His present state, at the age of ten, in 1902, was well enough. His father was not only a veterinarian but a taxidermist, a man who had not done so badly in a city like this–for Vulcan, with its population of 38,000, was the seventh city in the great State of Winnemac. The Planishes’ red-brick house, too, was one of the most decorated in that whole row on Sycamore Terrace, and they had a telephone and a leather-bound set of the Encyclopedia Americana. A cultured and enterprising household, altogether. But as the small Gideon Planish heard the enticing train, he was certain that he was going far beyond eagle-stuffing and the treatment of water- spaniels’ indigestion.

He would be a senator or a popular minister, something rotund and oratorical, and he would make audiences of two and three hundred people listen while he shot off red-hot adjectives about Liberty and Plymouth Rock.
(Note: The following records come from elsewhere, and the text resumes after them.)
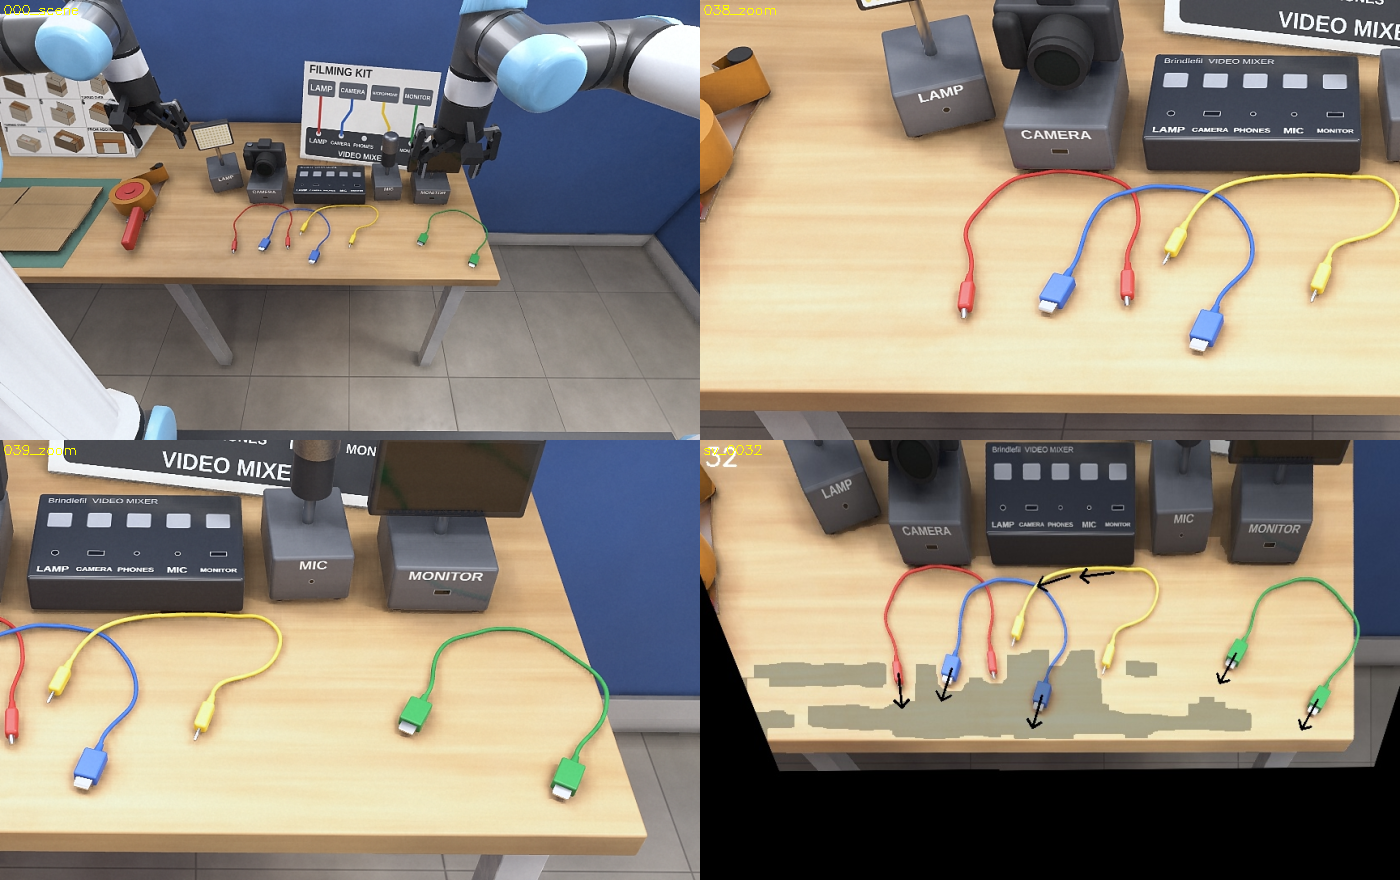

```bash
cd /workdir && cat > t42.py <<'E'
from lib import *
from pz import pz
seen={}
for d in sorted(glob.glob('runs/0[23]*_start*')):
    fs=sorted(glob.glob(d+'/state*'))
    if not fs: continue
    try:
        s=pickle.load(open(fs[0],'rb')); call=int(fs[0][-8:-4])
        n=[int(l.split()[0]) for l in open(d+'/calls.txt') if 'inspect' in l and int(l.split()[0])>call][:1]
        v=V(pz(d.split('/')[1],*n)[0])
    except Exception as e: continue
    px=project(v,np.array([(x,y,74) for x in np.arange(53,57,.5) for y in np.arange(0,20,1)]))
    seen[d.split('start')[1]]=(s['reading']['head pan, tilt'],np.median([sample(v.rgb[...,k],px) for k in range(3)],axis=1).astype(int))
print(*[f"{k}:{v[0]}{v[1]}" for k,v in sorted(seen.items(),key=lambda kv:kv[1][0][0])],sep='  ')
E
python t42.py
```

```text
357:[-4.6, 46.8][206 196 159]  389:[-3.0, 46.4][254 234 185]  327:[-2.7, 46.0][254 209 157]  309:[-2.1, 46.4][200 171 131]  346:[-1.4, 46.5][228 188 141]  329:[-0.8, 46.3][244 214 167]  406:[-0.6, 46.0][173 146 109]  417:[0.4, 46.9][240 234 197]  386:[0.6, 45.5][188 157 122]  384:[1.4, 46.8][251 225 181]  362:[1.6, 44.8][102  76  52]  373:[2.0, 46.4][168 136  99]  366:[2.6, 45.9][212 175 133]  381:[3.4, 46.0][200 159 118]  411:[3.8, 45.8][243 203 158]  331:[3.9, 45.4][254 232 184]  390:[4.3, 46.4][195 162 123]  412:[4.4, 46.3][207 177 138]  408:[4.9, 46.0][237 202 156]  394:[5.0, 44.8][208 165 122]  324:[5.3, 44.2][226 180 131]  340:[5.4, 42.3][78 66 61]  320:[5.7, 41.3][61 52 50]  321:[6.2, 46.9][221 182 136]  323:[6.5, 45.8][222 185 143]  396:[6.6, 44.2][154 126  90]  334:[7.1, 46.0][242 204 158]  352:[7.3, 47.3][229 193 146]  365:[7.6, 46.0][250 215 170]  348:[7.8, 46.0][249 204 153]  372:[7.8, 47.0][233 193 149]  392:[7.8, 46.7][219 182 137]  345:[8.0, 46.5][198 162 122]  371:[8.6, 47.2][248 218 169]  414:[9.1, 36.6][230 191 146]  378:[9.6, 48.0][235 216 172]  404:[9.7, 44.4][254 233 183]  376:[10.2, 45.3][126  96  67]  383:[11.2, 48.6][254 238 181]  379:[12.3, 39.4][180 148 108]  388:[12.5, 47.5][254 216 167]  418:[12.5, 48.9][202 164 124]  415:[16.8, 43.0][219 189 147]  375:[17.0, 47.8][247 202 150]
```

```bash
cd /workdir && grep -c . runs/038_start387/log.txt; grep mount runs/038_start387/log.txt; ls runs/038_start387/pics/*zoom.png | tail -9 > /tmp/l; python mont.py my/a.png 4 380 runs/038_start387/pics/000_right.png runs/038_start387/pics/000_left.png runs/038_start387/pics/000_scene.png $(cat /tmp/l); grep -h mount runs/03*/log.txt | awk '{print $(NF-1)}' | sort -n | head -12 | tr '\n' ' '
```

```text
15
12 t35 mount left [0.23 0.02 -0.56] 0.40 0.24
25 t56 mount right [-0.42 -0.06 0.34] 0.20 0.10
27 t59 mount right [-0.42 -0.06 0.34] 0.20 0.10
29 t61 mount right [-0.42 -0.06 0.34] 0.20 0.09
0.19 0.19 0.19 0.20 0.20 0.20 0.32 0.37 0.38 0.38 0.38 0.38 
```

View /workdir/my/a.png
But even as the boy was smiling, the last whistle of the train, coming across the swamps and outlying factory yards, was so lost and lonely that he fell back into his habitual doubt of himself and of his rhetorical genius; and that small square face tightened now, with the anxiety and compromise of the prophet who wants both divine sanction and a diet much spicier than locusts and wild honey. Gid already felt a little dizzy on the path that mounted high above his father’s business of embalming hoot-owls. He could feel a forecast of regret that life was going to yank him up to greatness and mountain-sickness.

Into the office of the dean of Adelbert College hastened a chunky young man with hair like a tortoise-shell cat. He glared down at the astonished dean, upraised a sturdy arm like a traffic officer, and bellowed:

“‘If they dare to come out in the open field and defend the gold standard as a good thing, we will fight them to the uttermost!’ Huh?”

“Yes, yes,” the dean said, soothingly. He was an aging man and a careful scholar, for Adelbert was a respectable small Presbyterian college. And he was used to freshmen. But Gid Planish was furiously going on:

“‘Having behind us the producing masses of this nation and the world, supported by the industrial interests–’”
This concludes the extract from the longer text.